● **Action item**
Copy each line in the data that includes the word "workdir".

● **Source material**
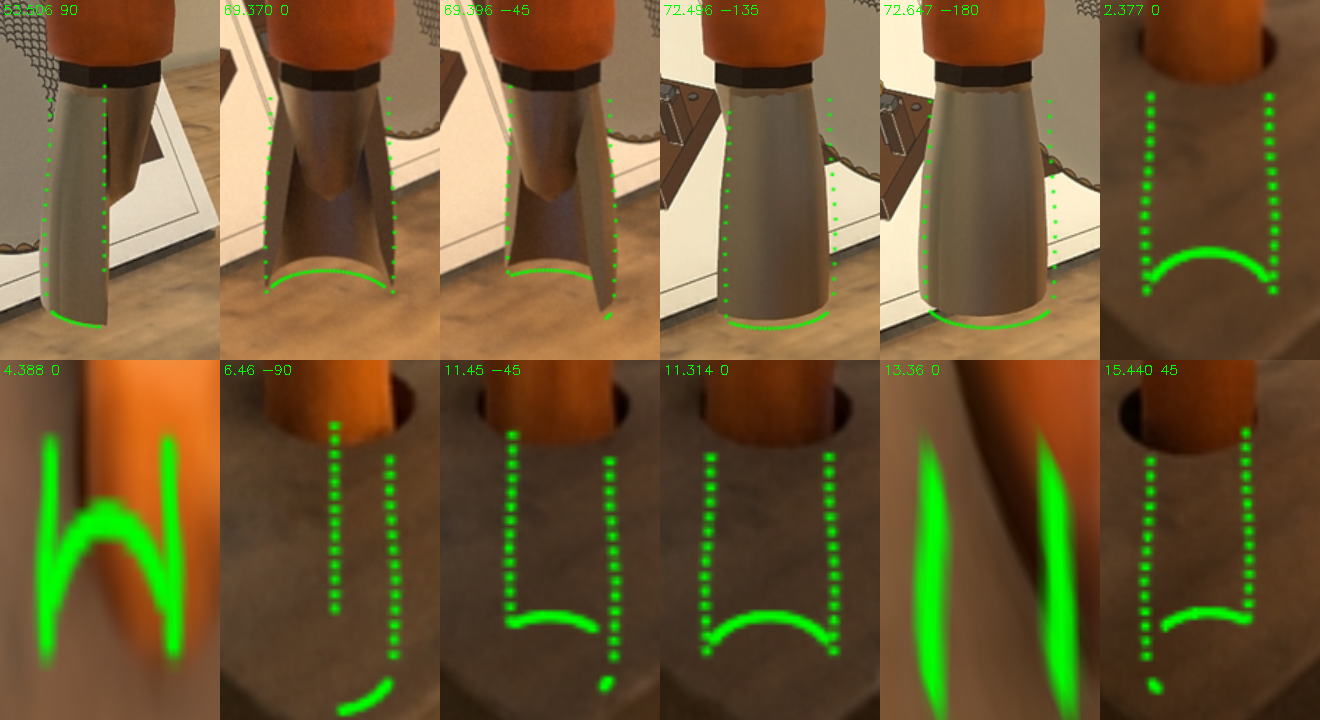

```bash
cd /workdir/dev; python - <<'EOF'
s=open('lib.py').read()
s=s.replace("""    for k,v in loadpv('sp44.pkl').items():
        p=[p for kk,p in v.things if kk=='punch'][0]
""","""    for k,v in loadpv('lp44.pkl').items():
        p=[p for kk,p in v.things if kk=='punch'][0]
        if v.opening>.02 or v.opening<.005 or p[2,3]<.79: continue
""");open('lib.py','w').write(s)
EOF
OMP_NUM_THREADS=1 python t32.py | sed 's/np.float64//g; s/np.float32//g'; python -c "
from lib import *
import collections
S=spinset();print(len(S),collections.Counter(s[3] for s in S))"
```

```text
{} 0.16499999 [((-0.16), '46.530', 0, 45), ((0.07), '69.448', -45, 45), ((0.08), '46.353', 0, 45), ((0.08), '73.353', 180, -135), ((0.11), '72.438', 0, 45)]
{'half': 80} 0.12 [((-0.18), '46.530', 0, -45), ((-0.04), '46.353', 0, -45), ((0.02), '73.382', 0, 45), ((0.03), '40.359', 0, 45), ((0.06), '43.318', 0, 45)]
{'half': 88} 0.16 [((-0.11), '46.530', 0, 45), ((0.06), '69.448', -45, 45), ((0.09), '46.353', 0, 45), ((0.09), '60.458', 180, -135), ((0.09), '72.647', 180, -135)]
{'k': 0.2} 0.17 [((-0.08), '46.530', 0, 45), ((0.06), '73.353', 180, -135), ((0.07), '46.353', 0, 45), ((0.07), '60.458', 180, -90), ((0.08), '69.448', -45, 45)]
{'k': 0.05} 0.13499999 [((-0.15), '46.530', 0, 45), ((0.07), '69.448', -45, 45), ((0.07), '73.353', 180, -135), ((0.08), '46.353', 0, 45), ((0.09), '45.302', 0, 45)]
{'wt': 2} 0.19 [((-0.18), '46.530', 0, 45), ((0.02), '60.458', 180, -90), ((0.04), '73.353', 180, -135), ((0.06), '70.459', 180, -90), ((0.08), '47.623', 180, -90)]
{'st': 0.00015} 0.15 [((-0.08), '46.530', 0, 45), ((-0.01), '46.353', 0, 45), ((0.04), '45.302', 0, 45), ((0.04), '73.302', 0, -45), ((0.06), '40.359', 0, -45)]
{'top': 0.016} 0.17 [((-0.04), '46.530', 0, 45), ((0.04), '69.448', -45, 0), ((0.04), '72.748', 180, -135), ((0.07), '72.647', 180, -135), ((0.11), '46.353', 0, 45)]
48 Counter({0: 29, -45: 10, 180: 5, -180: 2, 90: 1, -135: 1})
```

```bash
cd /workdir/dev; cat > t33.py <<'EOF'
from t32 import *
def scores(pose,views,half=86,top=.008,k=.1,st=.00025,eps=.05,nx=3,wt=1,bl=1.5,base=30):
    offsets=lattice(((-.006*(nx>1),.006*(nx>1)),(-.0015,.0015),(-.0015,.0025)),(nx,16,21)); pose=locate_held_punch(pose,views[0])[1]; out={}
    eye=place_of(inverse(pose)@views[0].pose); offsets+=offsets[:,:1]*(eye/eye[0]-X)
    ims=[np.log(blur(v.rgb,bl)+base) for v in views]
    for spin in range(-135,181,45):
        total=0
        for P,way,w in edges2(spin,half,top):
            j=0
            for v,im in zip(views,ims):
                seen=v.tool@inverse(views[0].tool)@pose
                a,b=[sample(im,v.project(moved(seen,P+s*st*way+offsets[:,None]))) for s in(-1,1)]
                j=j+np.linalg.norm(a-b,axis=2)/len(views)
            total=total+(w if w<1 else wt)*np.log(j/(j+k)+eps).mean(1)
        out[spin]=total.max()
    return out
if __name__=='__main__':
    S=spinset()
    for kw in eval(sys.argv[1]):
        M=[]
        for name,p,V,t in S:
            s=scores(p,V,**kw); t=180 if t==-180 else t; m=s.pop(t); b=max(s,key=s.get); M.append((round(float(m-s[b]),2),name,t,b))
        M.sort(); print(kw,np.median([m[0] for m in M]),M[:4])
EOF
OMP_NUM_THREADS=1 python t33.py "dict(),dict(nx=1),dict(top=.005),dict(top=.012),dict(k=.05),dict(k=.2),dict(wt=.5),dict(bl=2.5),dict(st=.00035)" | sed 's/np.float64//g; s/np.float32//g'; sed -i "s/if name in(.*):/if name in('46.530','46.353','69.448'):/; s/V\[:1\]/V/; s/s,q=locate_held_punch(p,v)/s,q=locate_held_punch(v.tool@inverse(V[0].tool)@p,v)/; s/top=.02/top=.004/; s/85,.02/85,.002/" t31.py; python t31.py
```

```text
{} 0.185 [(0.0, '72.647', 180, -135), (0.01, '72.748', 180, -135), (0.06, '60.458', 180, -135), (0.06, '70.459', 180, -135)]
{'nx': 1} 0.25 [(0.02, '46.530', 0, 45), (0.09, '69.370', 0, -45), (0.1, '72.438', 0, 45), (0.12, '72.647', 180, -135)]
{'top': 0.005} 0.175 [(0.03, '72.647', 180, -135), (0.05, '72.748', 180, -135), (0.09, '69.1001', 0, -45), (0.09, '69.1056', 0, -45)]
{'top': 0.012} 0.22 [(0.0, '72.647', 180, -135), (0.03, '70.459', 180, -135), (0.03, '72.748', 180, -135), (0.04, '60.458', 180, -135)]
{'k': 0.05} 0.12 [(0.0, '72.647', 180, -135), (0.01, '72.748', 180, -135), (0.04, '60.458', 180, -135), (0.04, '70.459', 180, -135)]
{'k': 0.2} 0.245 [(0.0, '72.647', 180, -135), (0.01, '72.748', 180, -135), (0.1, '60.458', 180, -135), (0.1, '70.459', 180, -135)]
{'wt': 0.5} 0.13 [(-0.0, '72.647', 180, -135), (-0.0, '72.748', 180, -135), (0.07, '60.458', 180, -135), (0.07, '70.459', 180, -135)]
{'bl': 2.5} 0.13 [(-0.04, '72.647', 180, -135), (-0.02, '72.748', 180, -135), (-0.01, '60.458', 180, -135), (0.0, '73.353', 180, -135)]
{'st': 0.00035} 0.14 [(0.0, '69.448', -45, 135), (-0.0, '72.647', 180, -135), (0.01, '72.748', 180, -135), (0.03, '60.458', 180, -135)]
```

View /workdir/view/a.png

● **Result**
cd /workdir/dev; python - <<'EOF'
cd /workdir/dev; cat > t33.py <<'EOF'
View /workdir/view/a.png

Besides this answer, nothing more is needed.